A Play, A Pie, and A Pint may have finished for the summer, but Oran Mor's lunchtime theatre programme continues apace for the next four weeks with this mini-season of cut-down classics.
Getting the ball rolling is Sandy Nelson's take on Pygmalion, George Bernard Shaw's class comedy about social engineering and female emancipation, in which professor of phonetics Henry Higgins accepts a wager that he can make common flower girl Eliza Doolittle pass for a duchess merely by teaching her to speak properly.
For this adaptation, Nelson and director Liz Carruthers have made an inspired decision to relocate the action to turn-of-the-20th-century Edinburgh, with Eliza now hailing from Falkirk, rather than being born within the sound of Bow Bells. And a thoroughly entertaining treat it is too.
Sure, Shaw might be turning in his grave at the use of Scotticisms such as "on the batter", but the play really is in good hands here, the Shavian polemic intact. There is a hilarious scene about the "undeserving poor" that will have you in stitches, and the comedy is enriched by the use of Scots language, every bit as much as it is by the absolutely terrific performances from the three-strong cast.

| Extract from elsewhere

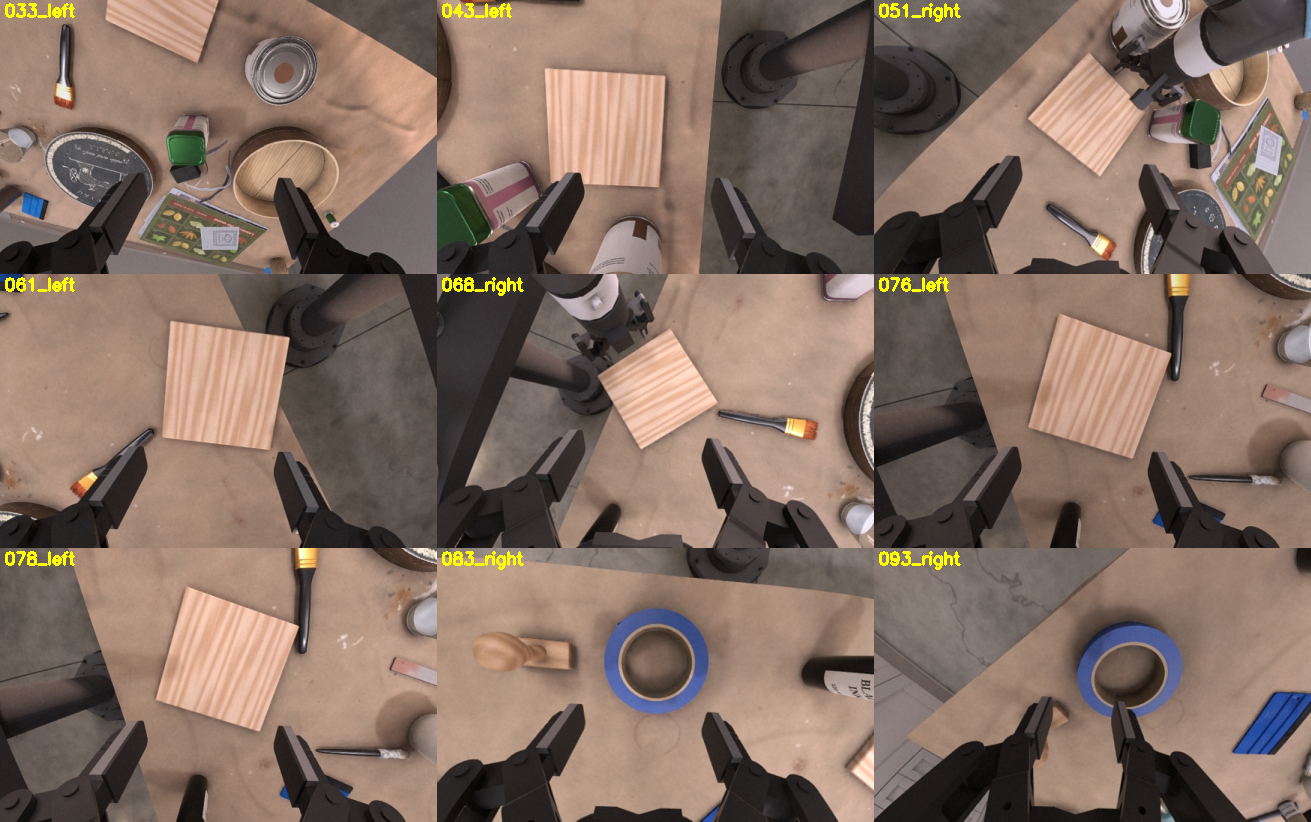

Steven McNicoll is perfectly cast as the bullying, bumptious Higgins, who realises too late that his creation no longer needs him, while Rebecca Elise simply shines as Eliza from start to finished article. As for the multi-tasking Nelson, of the three roles he undertakes with aplomb, Henry's mother, sideburns and all, gets my vote. As Eliza might say: " A real stoatir of a show, don't you know."